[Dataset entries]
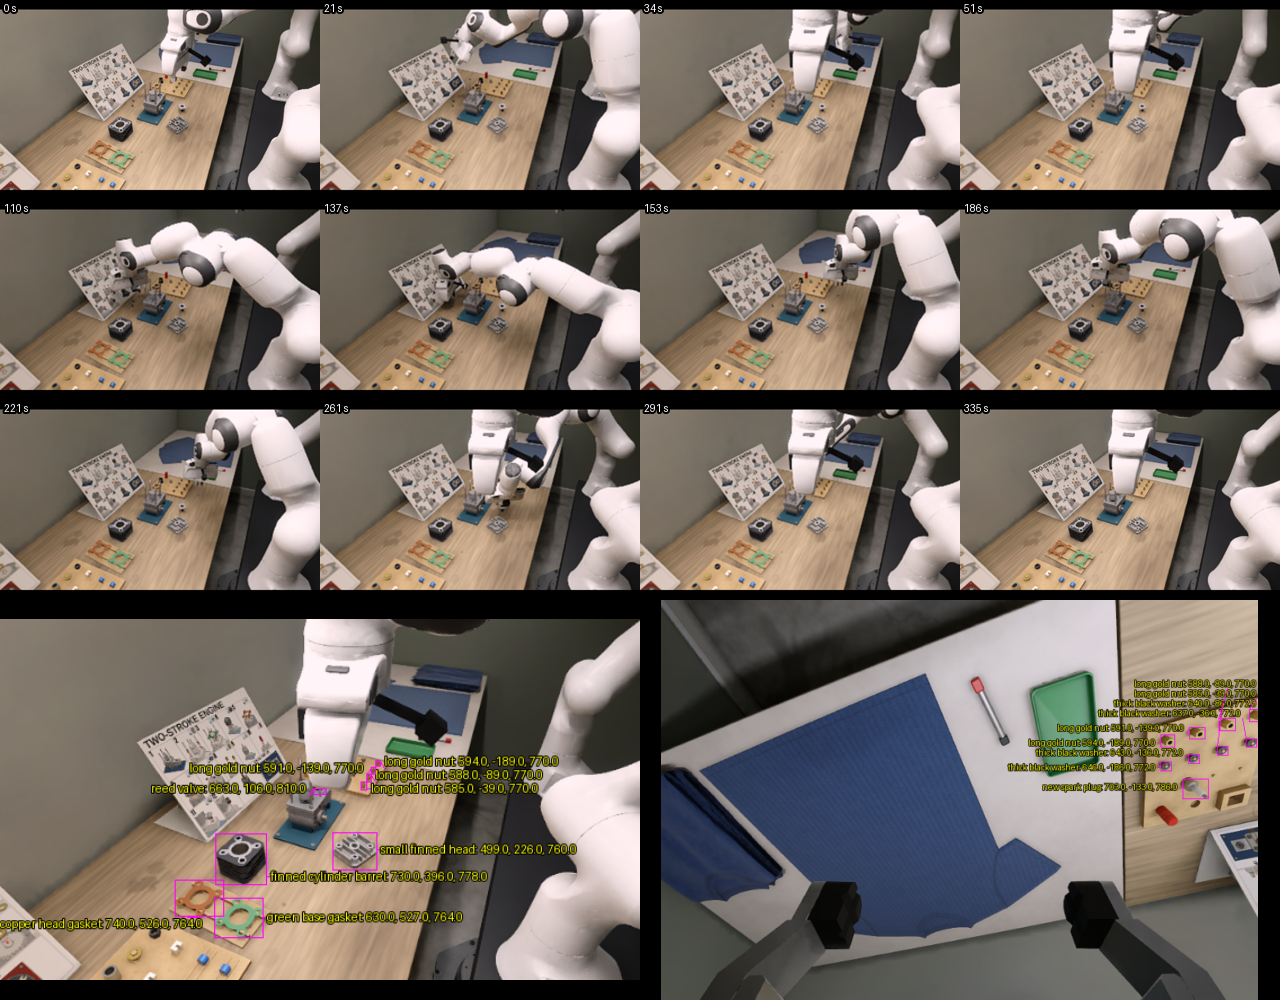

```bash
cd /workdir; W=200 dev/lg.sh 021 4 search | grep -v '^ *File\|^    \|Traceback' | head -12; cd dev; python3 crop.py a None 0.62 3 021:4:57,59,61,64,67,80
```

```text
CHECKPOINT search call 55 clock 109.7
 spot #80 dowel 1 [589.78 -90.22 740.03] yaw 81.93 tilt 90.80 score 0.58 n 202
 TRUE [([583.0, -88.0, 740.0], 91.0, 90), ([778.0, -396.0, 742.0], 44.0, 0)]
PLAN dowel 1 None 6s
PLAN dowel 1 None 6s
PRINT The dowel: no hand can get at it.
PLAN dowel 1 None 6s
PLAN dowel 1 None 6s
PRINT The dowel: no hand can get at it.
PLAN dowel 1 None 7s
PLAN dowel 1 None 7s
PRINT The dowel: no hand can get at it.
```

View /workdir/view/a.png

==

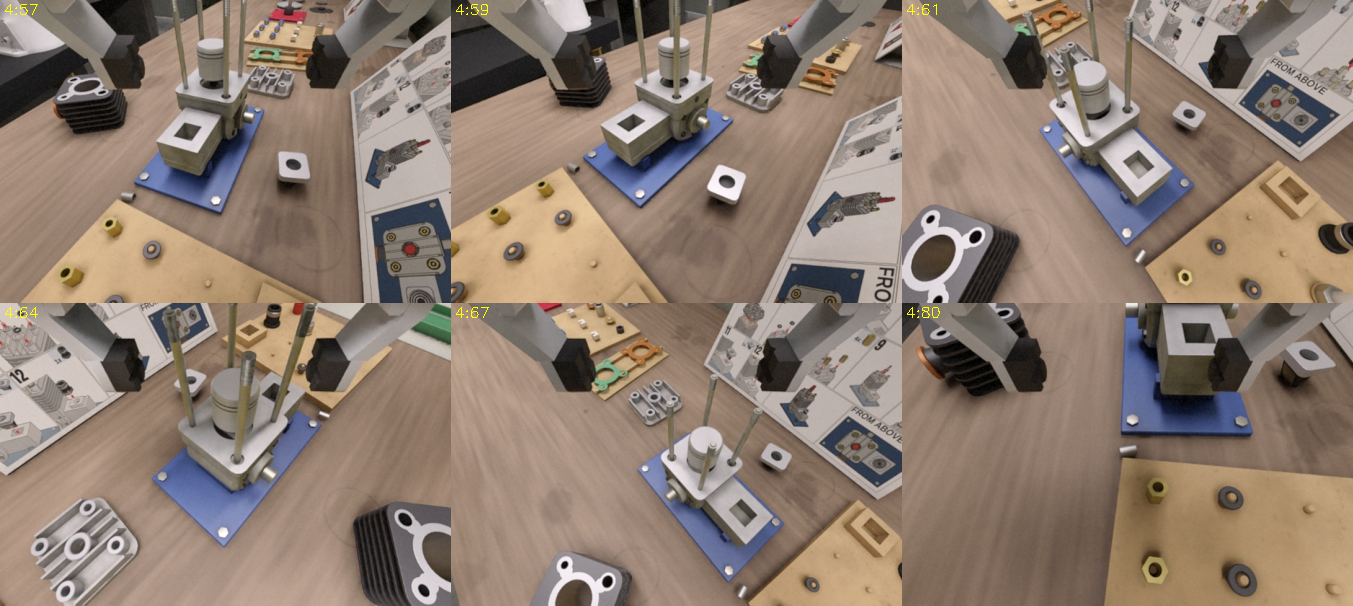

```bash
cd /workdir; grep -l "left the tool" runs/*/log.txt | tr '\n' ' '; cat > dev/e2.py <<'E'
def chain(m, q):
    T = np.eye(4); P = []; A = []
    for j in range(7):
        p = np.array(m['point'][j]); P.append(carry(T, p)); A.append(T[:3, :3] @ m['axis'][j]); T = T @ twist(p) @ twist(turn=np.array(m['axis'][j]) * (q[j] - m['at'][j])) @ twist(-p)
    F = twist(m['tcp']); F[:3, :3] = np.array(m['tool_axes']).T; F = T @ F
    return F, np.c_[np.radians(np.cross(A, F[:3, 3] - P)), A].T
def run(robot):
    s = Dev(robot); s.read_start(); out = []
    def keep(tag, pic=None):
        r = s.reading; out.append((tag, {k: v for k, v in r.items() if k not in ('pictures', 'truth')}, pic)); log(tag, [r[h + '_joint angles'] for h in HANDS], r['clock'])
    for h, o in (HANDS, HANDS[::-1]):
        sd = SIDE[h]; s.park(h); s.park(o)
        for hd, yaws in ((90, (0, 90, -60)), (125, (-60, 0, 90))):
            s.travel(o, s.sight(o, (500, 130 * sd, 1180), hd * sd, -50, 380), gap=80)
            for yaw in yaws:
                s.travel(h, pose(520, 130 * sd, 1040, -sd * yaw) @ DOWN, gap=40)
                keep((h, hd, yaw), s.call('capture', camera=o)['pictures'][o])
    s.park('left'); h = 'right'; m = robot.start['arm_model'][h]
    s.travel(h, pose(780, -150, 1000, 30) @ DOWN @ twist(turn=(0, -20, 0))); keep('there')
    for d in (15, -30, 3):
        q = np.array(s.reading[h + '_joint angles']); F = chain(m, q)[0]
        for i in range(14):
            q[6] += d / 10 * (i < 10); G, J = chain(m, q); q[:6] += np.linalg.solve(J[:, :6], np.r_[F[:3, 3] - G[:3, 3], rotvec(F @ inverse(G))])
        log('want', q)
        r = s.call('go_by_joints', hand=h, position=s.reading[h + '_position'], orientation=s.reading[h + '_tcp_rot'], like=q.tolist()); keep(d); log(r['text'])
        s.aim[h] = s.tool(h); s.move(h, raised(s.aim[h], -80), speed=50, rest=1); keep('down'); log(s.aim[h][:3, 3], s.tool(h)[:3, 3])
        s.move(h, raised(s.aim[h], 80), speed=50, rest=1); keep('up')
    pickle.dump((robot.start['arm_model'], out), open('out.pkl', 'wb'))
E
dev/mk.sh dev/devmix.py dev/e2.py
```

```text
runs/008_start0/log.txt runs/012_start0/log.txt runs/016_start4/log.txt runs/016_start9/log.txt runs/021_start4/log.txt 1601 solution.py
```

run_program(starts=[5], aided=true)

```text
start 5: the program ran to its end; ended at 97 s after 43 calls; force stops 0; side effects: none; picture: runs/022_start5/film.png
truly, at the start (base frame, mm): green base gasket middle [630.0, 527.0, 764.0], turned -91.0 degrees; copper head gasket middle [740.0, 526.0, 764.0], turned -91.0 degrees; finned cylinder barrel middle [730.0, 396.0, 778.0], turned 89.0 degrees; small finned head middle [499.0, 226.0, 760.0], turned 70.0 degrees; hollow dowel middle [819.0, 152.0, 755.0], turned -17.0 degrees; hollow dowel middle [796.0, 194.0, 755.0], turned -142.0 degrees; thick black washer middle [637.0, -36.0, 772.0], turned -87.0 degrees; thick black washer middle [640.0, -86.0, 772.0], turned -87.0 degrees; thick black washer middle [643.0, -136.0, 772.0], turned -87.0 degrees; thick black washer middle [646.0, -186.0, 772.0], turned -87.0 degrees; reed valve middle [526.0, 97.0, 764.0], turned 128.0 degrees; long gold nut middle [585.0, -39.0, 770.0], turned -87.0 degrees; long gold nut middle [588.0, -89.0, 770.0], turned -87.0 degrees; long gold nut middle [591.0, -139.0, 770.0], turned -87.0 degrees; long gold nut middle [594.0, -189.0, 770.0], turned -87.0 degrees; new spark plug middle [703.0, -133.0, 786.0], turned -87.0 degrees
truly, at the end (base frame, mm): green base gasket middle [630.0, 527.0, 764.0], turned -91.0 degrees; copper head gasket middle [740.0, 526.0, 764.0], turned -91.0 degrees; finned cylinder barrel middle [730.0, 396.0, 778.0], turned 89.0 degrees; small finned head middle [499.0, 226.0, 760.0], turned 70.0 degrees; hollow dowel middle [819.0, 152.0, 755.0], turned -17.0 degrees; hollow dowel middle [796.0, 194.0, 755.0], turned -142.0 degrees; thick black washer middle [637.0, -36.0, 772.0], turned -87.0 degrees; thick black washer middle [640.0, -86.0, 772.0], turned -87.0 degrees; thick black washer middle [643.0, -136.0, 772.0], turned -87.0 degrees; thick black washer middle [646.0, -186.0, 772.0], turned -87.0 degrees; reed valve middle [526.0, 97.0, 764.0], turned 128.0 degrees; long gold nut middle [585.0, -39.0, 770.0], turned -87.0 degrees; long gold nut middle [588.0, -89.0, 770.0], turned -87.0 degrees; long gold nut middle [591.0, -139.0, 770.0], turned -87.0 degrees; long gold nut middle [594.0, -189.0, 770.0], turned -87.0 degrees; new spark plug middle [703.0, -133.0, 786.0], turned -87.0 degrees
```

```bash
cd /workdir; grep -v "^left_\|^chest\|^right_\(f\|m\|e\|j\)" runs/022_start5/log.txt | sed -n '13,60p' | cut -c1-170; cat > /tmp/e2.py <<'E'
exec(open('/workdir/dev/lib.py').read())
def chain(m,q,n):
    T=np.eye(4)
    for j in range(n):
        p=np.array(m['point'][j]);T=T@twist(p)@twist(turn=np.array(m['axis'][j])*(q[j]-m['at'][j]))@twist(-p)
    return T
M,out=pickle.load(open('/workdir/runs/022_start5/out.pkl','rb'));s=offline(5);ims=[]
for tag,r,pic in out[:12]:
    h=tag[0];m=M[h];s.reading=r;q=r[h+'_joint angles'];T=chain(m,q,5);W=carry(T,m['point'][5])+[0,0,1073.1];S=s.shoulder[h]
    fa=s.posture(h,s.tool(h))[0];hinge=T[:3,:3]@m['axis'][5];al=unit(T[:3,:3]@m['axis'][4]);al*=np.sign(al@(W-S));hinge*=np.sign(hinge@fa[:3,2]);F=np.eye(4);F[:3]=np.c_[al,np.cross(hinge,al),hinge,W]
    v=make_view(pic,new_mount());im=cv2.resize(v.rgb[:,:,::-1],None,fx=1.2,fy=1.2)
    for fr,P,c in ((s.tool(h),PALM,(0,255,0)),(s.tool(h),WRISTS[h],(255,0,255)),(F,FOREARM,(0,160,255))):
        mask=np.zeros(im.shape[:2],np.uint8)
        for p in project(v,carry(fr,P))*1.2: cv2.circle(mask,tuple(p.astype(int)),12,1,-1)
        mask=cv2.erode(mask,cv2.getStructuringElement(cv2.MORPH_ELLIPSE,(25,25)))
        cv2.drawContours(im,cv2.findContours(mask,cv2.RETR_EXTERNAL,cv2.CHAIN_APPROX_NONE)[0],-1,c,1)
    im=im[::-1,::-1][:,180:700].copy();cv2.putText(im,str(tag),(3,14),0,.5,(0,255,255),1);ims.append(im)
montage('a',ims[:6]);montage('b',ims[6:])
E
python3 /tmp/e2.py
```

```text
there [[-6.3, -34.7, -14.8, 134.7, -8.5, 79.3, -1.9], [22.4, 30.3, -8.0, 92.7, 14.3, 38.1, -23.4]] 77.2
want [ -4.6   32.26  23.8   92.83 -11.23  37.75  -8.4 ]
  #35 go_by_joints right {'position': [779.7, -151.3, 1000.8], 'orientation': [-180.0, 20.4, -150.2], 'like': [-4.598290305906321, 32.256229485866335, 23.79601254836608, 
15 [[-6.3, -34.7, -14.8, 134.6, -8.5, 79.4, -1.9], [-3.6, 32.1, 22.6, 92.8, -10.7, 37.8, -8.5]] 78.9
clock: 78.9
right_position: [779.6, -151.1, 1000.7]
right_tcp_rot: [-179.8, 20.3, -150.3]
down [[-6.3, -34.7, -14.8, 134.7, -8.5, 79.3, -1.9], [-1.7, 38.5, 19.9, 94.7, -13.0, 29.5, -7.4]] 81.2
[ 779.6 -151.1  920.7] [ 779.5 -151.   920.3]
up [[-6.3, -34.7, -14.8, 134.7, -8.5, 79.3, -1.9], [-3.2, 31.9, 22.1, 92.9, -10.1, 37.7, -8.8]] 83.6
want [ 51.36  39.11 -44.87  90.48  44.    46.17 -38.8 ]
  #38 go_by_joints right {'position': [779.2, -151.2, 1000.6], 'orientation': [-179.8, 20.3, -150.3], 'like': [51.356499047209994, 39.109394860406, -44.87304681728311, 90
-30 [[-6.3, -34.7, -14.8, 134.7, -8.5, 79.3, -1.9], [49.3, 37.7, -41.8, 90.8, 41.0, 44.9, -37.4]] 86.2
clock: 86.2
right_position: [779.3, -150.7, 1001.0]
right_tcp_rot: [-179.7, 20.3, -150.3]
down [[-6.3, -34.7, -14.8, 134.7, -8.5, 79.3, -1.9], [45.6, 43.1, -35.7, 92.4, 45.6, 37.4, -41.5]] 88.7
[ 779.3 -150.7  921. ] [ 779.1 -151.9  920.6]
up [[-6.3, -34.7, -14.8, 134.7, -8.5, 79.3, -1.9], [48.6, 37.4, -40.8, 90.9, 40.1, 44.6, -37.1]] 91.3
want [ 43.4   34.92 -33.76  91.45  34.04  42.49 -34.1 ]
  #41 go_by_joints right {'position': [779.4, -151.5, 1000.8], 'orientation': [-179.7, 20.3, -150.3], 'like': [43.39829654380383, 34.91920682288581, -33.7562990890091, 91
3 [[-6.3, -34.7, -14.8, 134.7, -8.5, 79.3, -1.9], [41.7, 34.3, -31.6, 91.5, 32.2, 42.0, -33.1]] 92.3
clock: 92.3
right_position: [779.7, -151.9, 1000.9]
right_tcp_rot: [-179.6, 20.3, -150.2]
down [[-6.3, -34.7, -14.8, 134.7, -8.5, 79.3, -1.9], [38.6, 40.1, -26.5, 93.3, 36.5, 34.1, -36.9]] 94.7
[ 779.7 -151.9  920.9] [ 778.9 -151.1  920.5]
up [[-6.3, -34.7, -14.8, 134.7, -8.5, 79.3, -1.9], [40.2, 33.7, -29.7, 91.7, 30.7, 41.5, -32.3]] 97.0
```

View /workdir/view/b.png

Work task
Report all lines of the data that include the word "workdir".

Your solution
cd /workdir; W=200 dev/lg.sh 021 4 search | grep -v '^ *File\|^    \|Traceback' | head -12; cd dev; python3 crop.py a None 0.62 3 021:4:57,59,61,64,67,80
View /workdir/view/a.png
cd /workdir; grep -l "left the tool" runs/*/log.txt | tr '\n' ' '; cat > dev/e2.py <<'E'
cd /workdir; grep -v "^left_\|^chest\|^right_\(f\|m\|e\|j\)" runs/022_start5/log.txt | sed -n '13,60p' | cut -c1-170; cat > /tmp/e2.py <<'E'
exec(open('/workdir/dev/lib.py').read())
M,out=pickle.load(open('/workdir/runs/022_start5/out.pkl','rb'));s=offline(5);ims=[]
View /workdir/view/b.png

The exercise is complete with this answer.